The director also scores near matchless performances from his stars. Norton's entire being seems consumed with the darkest innate feelings of personal expatriatism, as if he were trying frantically to split in two to escape himself.

Fincher extracts from Pitt a performance of pure, unleashed Id that has more in common with his mental ward patient from "12 Monkeys" than it does with his dullard Death in last year's "Meet Joe Black." Its the kind of potent acting he's always been capable of, but seems to deliver only when working with a strong director.

But the real acting shock here comes from Helena Bonham Carter, released from her customary corsets as a deeply troubled, chain-smoking, sexually neurotic, booze hound who comes between the two men.

"Fight Club" is not without problems -- not the least of which is that it somehow stalls out for a scene or two at the precise moment it should be burying the needle on its envelope-pushing tachometer.
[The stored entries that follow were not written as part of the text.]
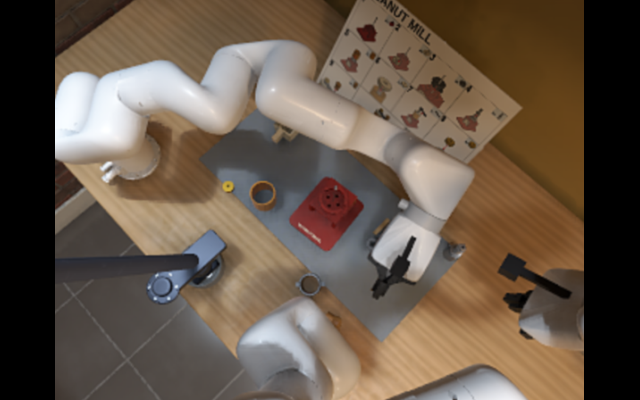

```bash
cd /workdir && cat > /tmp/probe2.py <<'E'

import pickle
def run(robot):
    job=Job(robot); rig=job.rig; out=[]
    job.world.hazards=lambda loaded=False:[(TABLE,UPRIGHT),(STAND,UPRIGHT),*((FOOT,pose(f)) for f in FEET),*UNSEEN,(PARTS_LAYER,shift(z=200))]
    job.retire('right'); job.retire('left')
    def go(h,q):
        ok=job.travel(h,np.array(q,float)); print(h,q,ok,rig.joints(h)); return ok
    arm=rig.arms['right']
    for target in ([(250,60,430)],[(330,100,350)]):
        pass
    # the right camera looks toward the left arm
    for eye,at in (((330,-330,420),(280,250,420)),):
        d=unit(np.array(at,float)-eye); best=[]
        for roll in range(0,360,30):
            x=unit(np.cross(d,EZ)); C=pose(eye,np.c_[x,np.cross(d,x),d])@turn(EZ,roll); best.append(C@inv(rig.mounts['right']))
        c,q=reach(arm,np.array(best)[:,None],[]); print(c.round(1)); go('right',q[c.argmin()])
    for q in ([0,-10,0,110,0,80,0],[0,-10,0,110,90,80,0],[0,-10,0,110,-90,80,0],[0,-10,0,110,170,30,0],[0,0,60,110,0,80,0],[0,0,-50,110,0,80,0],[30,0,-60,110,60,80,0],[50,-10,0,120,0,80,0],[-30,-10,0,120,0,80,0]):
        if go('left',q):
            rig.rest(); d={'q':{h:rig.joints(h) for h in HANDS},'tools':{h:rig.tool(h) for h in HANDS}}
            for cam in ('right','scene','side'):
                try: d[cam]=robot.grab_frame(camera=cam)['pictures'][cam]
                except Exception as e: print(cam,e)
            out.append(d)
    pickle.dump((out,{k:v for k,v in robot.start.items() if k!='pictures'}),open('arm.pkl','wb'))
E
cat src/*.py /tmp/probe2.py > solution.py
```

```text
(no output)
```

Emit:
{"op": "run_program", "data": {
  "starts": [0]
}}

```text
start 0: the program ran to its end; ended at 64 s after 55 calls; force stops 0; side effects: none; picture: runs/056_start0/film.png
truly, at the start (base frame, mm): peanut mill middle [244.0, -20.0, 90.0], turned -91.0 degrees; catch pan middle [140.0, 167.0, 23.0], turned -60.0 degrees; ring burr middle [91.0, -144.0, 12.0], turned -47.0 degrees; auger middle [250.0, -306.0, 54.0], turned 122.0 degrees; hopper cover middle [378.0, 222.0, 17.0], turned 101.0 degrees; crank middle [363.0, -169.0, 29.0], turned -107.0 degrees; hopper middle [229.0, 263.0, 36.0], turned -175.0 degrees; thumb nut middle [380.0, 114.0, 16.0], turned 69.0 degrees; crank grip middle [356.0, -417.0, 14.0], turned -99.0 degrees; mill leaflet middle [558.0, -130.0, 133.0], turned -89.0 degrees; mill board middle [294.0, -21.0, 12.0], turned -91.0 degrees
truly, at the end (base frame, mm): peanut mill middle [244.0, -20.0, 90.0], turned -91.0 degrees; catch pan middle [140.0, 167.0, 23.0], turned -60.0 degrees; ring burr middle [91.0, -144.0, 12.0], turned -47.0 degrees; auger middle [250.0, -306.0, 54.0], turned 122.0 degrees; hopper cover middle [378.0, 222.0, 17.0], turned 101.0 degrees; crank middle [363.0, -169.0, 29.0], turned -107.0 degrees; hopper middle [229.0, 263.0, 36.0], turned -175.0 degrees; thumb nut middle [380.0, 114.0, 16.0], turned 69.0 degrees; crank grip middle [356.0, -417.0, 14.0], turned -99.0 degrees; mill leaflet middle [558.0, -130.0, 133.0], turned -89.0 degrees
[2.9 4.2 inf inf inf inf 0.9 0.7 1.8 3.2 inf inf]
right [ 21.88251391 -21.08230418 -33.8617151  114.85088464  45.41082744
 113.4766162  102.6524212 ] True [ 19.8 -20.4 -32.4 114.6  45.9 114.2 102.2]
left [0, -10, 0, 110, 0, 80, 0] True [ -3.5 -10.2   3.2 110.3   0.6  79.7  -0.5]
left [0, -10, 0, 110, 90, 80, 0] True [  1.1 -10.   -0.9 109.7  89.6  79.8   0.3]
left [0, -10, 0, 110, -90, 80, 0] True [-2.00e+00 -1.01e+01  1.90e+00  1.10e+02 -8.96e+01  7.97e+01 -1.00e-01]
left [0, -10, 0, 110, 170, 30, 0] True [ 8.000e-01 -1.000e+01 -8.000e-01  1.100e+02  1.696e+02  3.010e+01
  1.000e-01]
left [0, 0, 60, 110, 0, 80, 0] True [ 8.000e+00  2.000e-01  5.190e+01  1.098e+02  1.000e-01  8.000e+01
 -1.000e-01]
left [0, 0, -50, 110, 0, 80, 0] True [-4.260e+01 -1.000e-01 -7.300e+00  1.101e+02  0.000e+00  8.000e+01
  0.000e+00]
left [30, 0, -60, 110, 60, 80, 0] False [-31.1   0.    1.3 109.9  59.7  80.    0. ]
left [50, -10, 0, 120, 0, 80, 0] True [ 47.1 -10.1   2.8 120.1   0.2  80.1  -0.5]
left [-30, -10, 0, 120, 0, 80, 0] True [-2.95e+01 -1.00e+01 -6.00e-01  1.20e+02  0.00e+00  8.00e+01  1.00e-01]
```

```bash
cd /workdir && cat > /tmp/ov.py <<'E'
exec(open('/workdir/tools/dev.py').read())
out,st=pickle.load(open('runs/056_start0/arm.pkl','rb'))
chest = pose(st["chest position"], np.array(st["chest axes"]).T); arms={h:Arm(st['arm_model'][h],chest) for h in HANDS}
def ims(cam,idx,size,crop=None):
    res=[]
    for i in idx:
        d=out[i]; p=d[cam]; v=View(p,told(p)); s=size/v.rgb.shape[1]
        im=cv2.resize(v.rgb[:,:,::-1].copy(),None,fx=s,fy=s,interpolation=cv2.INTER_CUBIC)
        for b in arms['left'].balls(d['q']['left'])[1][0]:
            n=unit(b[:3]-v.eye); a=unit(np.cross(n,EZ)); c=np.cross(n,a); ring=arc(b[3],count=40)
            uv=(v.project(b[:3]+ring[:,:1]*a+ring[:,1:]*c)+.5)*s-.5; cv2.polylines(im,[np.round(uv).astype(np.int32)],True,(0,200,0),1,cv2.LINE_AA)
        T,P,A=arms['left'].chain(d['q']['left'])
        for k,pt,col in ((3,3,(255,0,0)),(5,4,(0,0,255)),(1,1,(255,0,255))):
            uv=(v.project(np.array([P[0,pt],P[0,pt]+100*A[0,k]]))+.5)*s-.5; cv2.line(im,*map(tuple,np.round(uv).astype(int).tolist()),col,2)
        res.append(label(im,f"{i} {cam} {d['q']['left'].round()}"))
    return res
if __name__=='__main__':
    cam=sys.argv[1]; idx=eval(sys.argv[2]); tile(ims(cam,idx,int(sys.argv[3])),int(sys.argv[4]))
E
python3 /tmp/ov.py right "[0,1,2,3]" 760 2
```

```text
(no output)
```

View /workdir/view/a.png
There's also premise-level suspension of disbelief required to accept some of the lengths to which the unified Fight Club members will comply with Tyler Durden's delusions of grandeur.

But it's extraordinarily subversive for a studio picture -- anti-establishment in both theory and practice -- and Fincher must have had to fight off all kinds of nervous studio suits to keep it this undiluted.